Jadi ‘pantat’ pulau Bali ini nungging ke arah Matahari Terbit? Pertanyaan seperti itulah salah satu konsekwensi yang saya maksudkan di atas. Terlebih lagi bila pertanyaan itu dibungkus dengan cerita yang berisi kutuk-mengutuk seperti kisah Manusia Separo itu, tentu akan membuat yang sederhana menjadi kompleks. Sebuah kelahiran ditebus dengan upacara yang tak putus-putus. Pada mulanya hal tebus-menebus itu terjadi dalam cerita, tapi pada akhirnya memang betul dilakukan dalam realita.

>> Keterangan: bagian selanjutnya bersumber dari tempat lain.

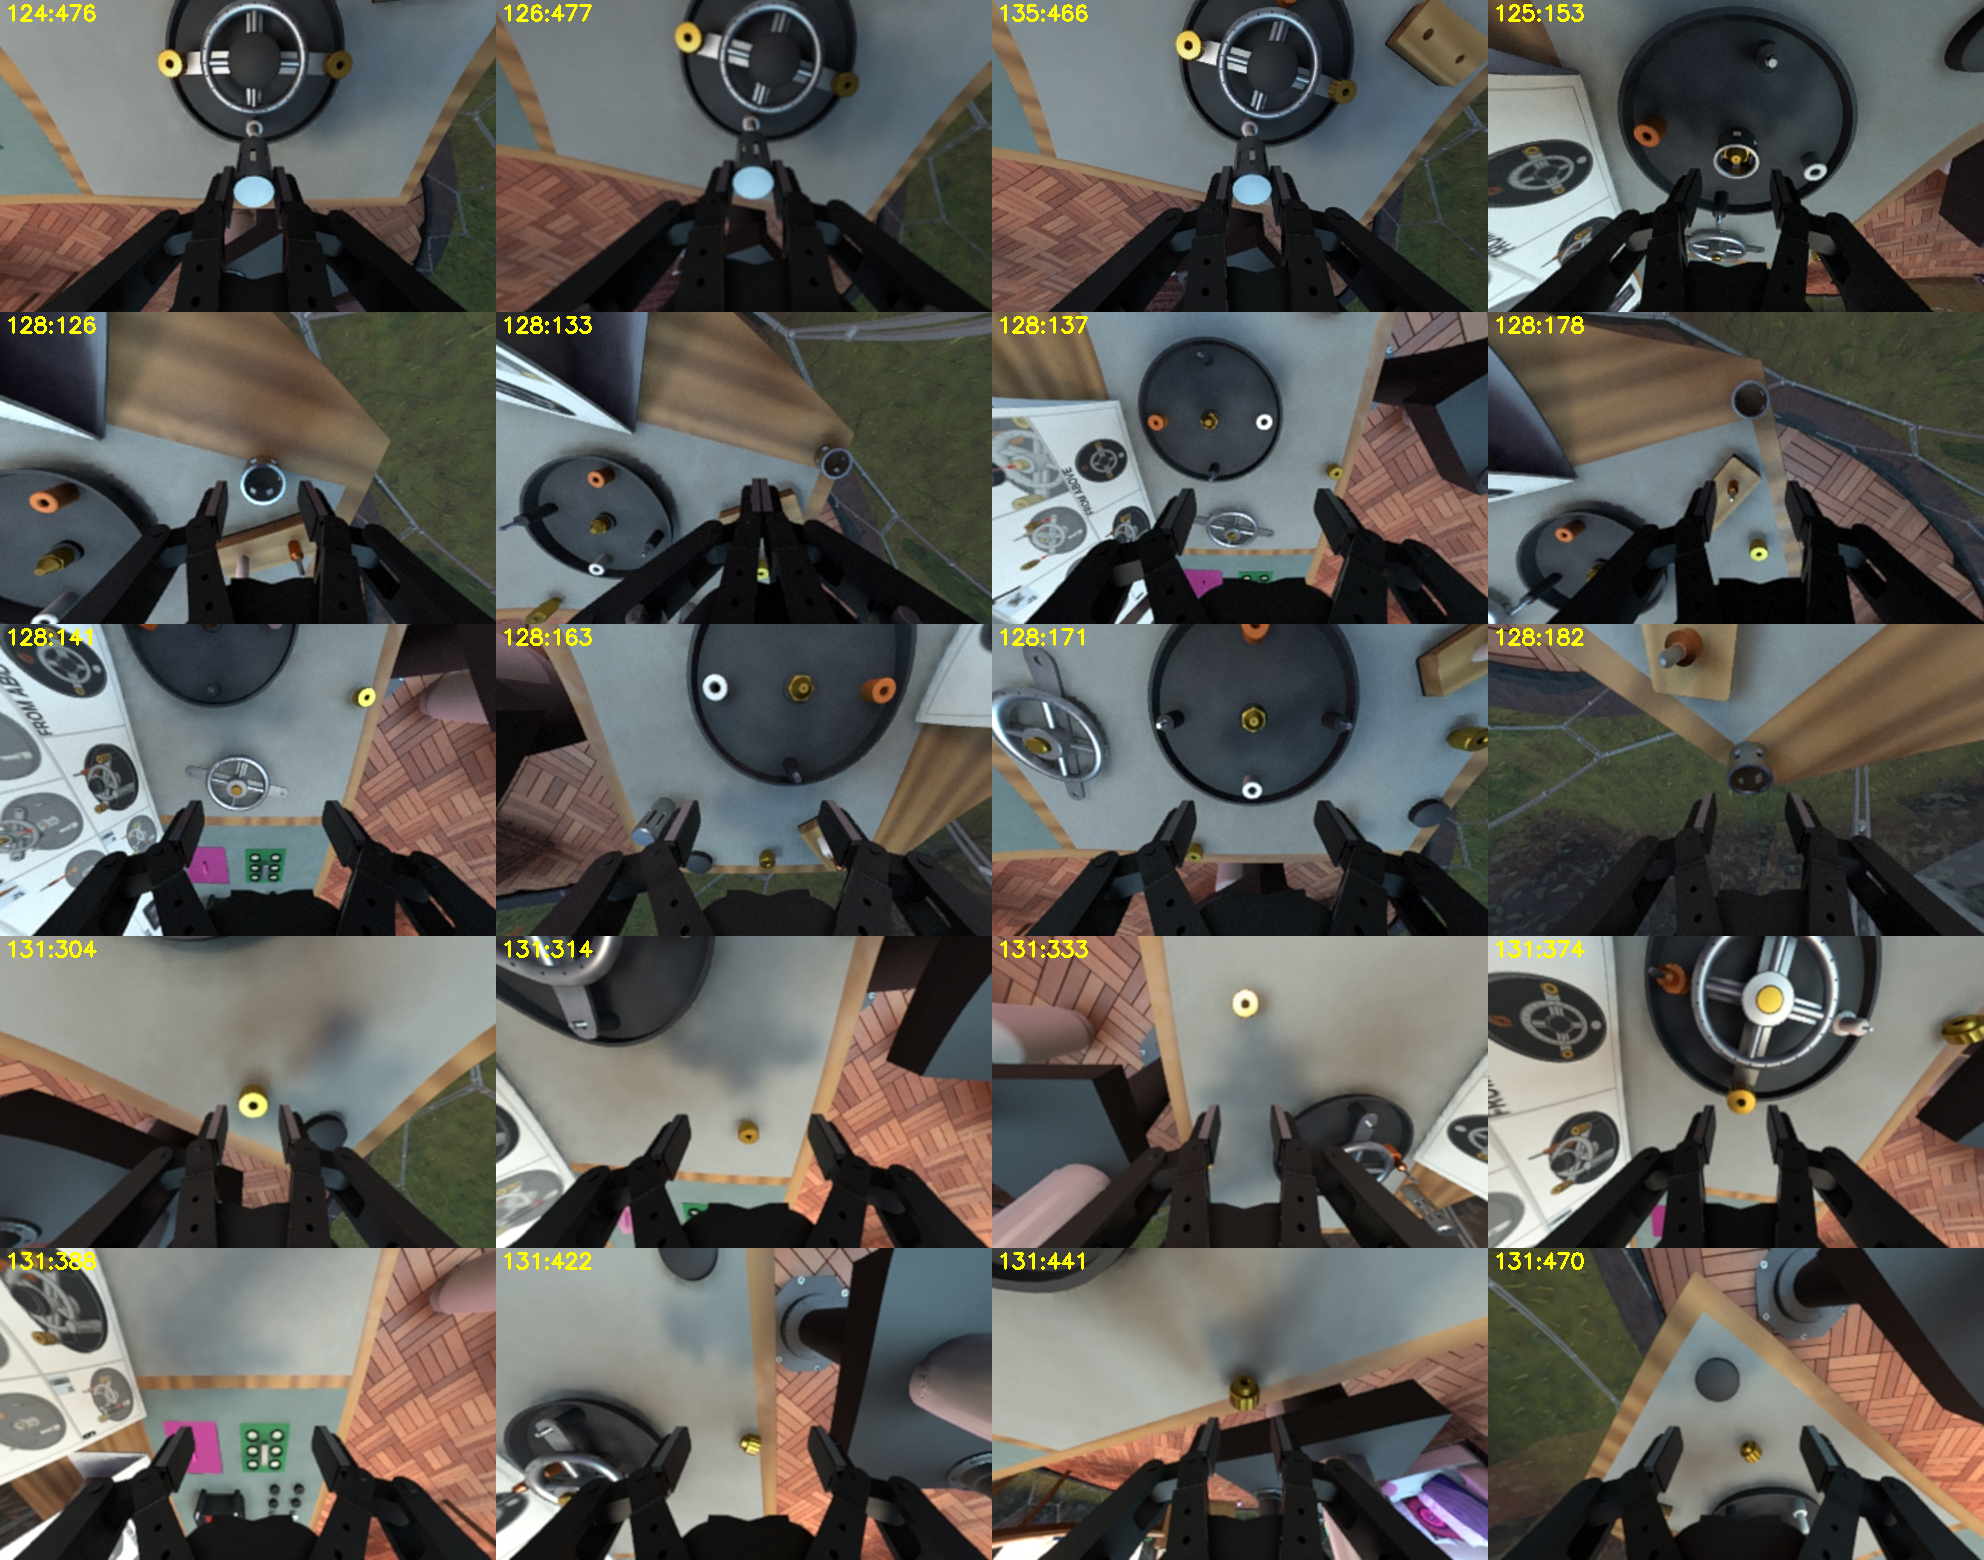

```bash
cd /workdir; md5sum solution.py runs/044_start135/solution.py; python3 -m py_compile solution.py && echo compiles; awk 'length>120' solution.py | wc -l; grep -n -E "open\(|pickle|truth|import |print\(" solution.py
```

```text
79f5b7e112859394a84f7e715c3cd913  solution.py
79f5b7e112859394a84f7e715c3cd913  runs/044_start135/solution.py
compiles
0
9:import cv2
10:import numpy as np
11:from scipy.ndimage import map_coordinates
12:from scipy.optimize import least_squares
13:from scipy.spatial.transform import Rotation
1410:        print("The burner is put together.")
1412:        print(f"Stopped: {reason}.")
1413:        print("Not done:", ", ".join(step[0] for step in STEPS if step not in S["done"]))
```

Nungging ke Timur dan menengadah ke barat. Begitulah gambar ayam jago kita. Ada apa di barat? Ada Jawa, atau Jaba (fonem w = b). Jawa atau berarti ‘luar’ Ayam jago yang memandang ke Jawa (Jaba) berarti memandang ke luar. Konsekwensinya, ayam itu tidak memandang ke dalam. Atau dalam idiom Bali, tidak nyiksik bulu (introspeksi) atau tidak sedang memandang ke dalam dirinya.
Tapi barat bukan hanya dimaknai apa yang ada di luar. Barat juga dimaknai arah matahari tenggelam. Arah dari mana datangnya malam yang ciri utamanya adalah gelap. Oleh karena ciri itu, barat juga dimaknai dari mana datangnya terang buatan, atau sinar sejuta lampu.
Begitulah contoh konsekwensi dari memahami gambar Pulau Bali sebagai ayam jago nungging ke Timur dan menghadap ke Barat. Konsekwensi seperti contoh di atas bukanlah mengada-ada. Karena bukankah semuanya bermula dari pikiran. Dan itu baru salah satu konsekwensi. Masih banyak lagi dampak psikologis yang bisa dimunculkan dari penggambaran seperti itu.
Gambar ayam jago itu adalah buah pikiran. Cerita Manusia Separo adalah bunga pikiran. Pemaknaan pada Barat adalah juga ampas kerja pikiran. Apa yang terjadi pada kenyataan, baik yang sudah terjadi maupun yang akan terjadi, adalah sesuatu yang terlebih dahulu rampung dalam pikiran, disadari maupun tidak.
Gilimanuk secara harfiah memang berarti pulau kecil (gili) yang menyerupai ayam jago (manuk). Sebagai nama Gilimanuk memang menunjuk pada satu desa di ujung Bali Barat. Tapi sebagai kata, gili-manuk menunjuk pada Pulau Bali keseluruhan.
Dan entah ‘kebetulan’ entah sengaja, di Pulau inilah ada ajaran bahwa seorang Bebotoh (penyabung ayam) dengan berbekal sehelai bulu ayam jagonya akhirnya bisa ‘bertemu’ dengan Dewa Shiwa. Ajaran itu terbungkus dalam cerita rakyat Bali berjudul Bagus Diarsa.
Tentang cerita dan ajaran itu lain kali saja kita bicarakan. Untuk kali ini kita berhenti sejenak pada ketertegunan bahwa pulau ini ternyata sejak zaman dahulu sudah sangat berhubungan dengan ayam jago, bebotoh, upacara, ceceran darah ayam aduan, rontokan bulu ayam.
Kita tertegun bukan hanya oleh itu semua, tapi juga karena semua itu ternyata punya dewanya masing-masing.